Tem em si o facho do Fogo da descoberta e do renascimento, herdado do fogo Primevo, presentes nos povos Ibéricos, herdeiros da linhagem atlante e guardiões dos Pomos do conhecimento. Esta península ou Jardim das Hespérides, já tinha sido descrita no diálogo “Crítias” de Platão, quando localiza a Atlântida para lá das Colunas de Hércules, a atual Gibraltar! A primeira mistura de sangue entre as cas
as de Borgonha e as casas monárquicas peninsulares deu-se no extremo Ocidental da península nos Condados Portucalense e na Galiza, com a vinda dos Condes Dom Henrique e Dom Raimundo nos anos situados entre 1090 a 1095. A fase de concepção destes dois Reinos começa com o Ciclo astrológico da conjunção de Úrano/Plutão no signo de Áries e Neptuno em Caranguejo na década de 1090! Os planetas transpessoais do nosso Sistema Solar representam o ponteiro dos anos que servem para marcar os Ciclos maiores presentes na dinâmica da História ao ritmo do Cosmo! O nascimento da monarquia Afonsina ou Reino de Portucale veio a se afirmar ao longo da década de 1130-1140, que corresponde ao período em que se dá a grande conjunção de Úrano/Neptuno em Balança, um ciclo total de mais ou menos 175 anos que marca cada uma das 12 fases quando dividimos uma sub-Era de 2160 anos. Em 1139 temos a Batalha de Ourique no dia de aniversário de Dom Afonso Henriques! – este é aclamado Rei antes da batalha e o sonho, o mito e a lenda, vão-se transformando em realidade ao longo do tempo!
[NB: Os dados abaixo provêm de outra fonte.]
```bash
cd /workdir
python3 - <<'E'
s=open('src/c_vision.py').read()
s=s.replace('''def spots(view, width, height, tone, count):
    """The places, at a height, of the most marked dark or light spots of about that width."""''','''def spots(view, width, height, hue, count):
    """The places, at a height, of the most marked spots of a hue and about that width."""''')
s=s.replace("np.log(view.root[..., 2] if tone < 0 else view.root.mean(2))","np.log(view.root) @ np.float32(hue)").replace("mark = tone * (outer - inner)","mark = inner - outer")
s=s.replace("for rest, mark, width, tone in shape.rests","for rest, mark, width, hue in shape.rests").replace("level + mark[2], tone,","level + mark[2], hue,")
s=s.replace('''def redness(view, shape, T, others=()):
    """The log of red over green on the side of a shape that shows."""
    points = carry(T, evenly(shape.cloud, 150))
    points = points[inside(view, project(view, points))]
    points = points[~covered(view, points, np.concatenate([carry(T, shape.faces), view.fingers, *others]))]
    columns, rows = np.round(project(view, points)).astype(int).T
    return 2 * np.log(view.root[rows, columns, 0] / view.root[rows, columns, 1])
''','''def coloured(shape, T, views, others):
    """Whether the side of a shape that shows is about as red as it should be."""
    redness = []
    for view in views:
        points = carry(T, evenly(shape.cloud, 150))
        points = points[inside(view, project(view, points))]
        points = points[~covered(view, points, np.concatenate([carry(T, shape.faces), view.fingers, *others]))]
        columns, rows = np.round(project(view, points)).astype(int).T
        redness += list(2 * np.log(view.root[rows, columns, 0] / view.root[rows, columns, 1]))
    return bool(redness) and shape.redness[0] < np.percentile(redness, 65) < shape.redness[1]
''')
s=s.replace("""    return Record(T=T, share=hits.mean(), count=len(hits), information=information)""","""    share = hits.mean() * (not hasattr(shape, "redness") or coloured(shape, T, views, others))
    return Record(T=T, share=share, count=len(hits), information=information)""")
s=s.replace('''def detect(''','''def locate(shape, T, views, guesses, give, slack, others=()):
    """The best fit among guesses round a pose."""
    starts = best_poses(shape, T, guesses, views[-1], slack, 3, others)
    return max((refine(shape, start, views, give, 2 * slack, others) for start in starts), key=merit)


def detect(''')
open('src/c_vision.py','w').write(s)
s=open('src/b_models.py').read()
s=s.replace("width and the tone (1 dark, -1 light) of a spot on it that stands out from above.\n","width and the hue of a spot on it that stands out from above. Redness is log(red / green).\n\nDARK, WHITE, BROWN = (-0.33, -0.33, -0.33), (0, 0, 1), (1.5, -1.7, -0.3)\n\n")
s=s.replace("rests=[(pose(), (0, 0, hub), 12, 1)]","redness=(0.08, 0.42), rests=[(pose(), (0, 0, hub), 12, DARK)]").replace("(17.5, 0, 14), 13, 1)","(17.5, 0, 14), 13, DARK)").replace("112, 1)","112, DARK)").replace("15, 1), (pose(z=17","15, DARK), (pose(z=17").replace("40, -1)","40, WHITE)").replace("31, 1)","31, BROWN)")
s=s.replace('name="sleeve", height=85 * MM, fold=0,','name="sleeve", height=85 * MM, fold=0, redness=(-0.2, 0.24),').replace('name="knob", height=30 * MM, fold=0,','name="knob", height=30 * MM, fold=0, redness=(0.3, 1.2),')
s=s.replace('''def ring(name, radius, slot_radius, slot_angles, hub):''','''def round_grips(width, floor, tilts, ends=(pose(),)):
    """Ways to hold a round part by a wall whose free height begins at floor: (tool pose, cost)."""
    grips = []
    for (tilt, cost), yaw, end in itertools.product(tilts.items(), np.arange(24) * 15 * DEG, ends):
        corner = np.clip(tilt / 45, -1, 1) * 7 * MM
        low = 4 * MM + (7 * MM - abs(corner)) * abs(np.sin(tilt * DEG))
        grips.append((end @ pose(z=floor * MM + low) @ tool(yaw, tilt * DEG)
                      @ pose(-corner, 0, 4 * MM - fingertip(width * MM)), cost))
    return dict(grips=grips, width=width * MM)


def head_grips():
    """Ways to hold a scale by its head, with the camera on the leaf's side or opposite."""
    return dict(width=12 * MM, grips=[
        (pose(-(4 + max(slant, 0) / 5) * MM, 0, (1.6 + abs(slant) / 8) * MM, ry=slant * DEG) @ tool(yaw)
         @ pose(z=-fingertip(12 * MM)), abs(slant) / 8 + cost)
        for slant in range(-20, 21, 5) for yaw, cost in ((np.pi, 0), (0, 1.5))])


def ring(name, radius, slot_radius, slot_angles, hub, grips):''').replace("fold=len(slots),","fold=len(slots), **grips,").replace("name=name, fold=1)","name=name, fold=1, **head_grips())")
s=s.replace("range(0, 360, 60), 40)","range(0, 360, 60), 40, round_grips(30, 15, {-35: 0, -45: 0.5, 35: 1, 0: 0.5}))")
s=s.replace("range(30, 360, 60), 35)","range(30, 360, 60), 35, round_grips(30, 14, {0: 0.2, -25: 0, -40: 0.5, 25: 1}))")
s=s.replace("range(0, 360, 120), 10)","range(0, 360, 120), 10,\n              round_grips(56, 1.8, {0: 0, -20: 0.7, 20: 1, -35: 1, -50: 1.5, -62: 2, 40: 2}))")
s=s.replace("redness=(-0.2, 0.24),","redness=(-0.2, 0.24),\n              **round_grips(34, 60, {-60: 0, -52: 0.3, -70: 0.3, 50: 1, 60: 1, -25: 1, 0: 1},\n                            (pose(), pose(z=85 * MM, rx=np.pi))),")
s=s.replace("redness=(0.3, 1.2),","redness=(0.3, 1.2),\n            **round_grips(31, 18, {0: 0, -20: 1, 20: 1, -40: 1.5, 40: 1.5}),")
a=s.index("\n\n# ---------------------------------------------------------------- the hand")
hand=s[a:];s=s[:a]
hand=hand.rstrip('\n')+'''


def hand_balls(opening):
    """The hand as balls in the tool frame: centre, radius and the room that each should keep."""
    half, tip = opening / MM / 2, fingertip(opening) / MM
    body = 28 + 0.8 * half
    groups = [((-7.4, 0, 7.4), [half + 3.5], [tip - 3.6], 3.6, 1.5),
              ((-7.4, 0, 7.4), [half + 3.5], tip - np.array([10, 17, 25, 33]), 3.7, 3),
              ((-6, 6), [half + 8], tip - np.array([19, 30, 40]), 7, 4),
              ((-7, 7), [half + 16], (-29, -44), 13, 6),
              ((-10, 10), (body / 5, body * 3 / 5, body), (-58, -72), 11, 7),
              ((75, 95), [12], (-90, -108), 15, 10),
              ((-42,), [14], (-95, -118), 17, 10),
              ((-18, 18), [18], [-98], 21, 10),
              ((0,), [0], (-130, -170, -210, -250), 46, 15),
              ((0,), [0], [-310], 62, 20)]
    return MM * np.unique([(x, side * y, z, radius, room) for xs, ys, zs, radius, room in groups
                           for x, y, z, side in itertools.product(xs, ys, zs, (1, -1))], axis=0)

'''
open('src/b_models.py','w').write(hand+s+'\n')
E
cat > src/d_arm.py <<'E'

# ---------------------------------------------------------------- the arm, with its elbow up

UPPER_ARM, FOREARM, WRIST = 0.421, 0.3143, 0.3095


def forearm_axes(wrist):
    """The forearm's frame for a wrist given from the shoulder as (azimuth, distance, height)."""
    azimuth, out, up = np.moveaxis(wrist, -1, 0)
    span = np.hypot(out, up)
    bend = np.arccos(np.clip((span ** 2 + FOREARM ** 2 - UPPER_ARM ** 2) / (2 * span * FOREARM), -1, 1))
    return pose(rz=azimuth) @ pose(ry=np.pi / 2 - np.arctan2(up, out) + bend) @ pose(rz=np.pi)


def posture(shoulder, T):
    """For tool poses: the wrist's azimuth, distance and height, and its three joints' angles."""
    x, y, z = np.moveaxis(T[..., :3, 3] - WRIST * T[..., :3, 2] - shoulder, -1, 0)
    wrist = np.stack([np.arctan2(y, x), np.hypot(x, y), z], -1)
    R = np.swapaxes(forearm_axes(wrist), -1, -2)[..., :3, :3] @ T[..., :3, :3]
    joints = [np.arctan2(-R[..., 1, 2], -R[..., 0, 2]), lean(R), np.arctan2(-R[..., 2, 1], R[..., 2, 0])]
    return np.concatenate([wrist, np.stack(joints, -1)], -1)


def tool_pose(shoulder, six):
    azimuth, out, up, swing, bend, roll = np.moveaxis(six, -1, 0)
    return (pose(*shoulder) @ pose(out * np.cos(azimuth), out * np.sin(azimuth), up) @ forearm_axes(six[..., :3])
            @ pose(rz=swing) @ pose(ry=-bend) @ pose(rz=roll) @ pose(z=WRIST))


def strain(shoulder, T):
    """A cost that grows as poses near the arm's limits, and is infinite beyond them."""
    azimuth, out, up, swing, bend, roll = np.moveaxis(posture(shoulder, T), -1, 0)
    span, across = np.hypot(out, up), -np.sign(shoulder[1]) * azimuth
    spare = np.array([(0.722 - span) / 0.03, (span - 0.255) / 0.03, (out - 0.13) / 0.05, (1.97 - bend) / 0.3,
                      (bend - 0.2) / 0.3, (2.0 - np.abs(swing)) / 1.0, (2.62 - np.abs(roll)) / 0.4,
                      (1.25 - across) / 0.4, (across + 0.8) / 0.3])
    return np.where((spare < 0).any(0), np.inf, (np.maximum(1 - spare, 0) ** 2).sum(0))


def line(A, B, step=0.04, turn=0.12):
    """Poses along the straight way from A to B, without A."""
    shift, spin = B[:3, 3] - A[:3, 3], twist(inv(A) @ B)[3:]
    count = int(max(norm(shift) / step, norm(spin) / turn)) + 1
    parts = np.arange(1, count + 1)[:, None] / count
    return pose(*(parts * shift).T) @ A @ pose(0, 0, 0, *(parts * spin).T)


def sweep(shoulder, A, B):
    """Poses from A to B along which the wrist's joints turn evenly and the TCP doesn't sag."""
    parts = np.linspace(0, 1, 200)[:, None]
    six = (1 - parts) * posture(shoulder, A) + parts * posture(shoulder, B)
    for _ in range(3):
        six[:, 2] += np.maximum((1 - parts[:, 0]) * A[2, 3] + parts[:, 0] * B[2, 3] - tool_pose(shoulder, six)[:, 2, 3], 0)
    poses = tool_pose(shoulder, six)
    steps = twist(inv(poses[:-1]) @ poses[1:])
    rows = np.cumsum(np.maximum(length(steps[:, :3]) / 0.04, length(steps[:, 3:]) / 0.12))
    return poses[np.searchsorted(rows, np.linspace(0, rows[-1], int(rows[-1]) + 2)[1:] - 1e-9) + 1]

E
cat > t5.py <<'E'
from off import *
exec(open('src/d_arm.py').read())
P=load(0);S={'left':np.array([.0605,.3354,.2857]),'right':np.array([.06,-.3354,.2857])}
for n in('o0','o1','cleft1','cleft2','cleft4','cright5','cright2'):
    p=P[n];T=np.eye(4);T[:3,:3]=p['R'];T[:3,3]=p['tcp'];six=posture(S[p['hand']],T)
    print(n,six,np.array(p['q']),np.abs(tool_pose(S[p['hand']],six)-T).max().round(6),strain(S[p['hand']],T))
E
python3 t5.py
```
O milagre cumpria-se, Henrique constelava a energia do 515 de Portugal! A partir daqui o primeiro Reino e único na Península a manter-se como reino autónomo e independente até 1910 foi o Reino de Portugal. O primeiro Reino na península e na Europa a definir e a manter as suas fronteiras quase inalteradas ao longo do tempo foi o reino português nomeadamente, a partir do tratado de Alcanizes no reinado de Dom Dinis. A memória do Lusitano-Prometeu é o que nos resta depois da traição a Viriato e a Sertório pelos mercados financeiros da época, neste caso, a venda de pessoas e bens ao Império Romano; mais tarde, temos também a assinalar mais duas quedas fundamentais no reino português: a traição de Dom João II à casa de Avis e à Ordem de Cristo; e a traição de Dom Manuel I e Dom João III com a entrega do património luso à estrangeira Inquisição… Com Dom Sebastião temos profecias, mistérios e alguns embustes por desvendar…! Mas a profecia que nos deixou o Encoberto nas palavras do nosso Sapateiro de Trancoso é que no final dos Tempos o Reino e a Republica apareceriam de novo sob a égide do V – a Vitória do 5º selada em Ourique - “Quando virás ao Encoberto, Sonho das Eras Português, Tornar-me mais que o sopro incerto De um grande anseio que Deus fez?”
Mensagem, Fernando Pessoa
Lua Nova de Caranguejo, dia de São João, 24 de Junho 2017
(L. A.)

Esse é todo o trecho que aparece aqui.